Since starting Lit Drift, I’ve gotten used to reading a lot of doom-and-gloom opinion pieces about the death of the publishing industry. I’ve read predictions that the paperbound book will be totally replaced by digital books within the decade, or that we’ll all stop buying books and forget how to read, and so on. Most of it I’ve taken with a grain brick of salt, because I think at this point in our current techno-literary revolution it is far too early to tell where we’ll be in five–let alone ten–years.
Still, I can’t shake my anxiety after reading this recent article from The Guardian, in which Philip Roth–one of my favorite writers–says that the novel will be a “cult minority” in 25 years. He attributes the decline of the novel to the popularity of film, TV, and computers. It’s not the first time I’ve heard claims like this. But it’s unnerving to hear it from Roth.
He continues:
“The book can’t compete with the screen. It couldn’t compete [in the] beginning with the movie screen. It couldn’t compete with the television screen, and it can’t compete with the computer screen,” Roth said. “Now we have all those screens, so against all those screens a book couldn’t measure up.”
Maybe I’ve been living in a happy non-reality for the last two decades, but I don’t think that’s entirely true. So as much as I love Philip Roth, I have to respectfully disagree.
I have a feeling literature is going to be just fine in the digital age. Here is my reasoning:
#1
The media predicted the death of the book upon the advent of radio, and then again with film, and then again with television. It’s happening once more with the rise of the computer and the Internet. It’s possible that this time things are different. Anything’s possible. But based solely on literature’s perseverance throughout the last century, I’m optimistic about its survival.
#2
The media has predicted that the Internet would turn us into a bunch of drooling, snarky drones who couldn’t care less about grammar or spelling. But as we’ve said before, people are–on the contrary–becoming increasingly literate thanks to the Internet.
#3
Roth says that people can’t concentrate long enough to finish an entire novel, but I don’t think that’s an issue. If you can spend ten hours on Facebook, you can spend two hours reading a book. If you can spend ten hours reading your favorite blogs, you most definitely have the attention span required to spend two hours reading a book.
#4
What with innovative techno-literary projects like Neil Gaiman’s crowdsourced Twitter story or Colson Whitehead’s multi-part Internet novel, I think the Internet is proving to be an asset to fiction rather than a hindrance. It’s bringing literature back to the masses. I can’t think of any other time in history when fiction has been so dynamic and interesting than right now.
#5
Although Roth says that the Kindle doesn’t make a difference in people’s reading habits, I think it does. Despite my own qualms about losing the experience of reading a paperbound book, the Kindle and other digital readers do satisfy our need for instant gratification. We are a lazy species, and maybe without digital readers many people couldn’t be bothered to make the effort to get a book from the bookstore or the library. But thanks to digital readers we can browse, buy, and read new books all in the span of just a few clicks.
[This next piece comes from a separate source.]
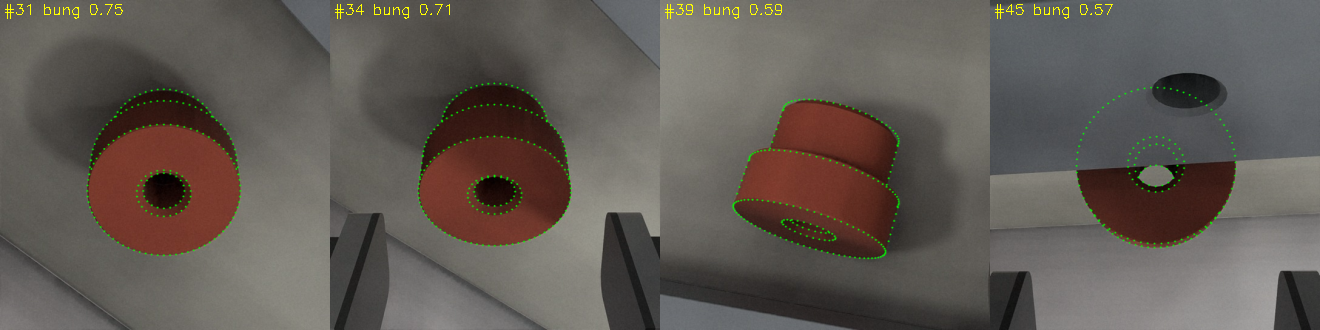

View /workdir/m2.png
So is the novel really a dying medium? Good God, I hope not. I have yet to publish my first novel, and when it finally comes out I want people to, you know, read it. Things are just changing so fast right now that I think it’s difficult to make any well-informed predictions about where we’ll be in the near future. I think the best thing we can do right now is to sit back, watch what happens, and keep reading.
Feel free to add your own reasons why the novel isn’t dying (or if you’re on Roth’s team, why the novel is doomed) in the comments.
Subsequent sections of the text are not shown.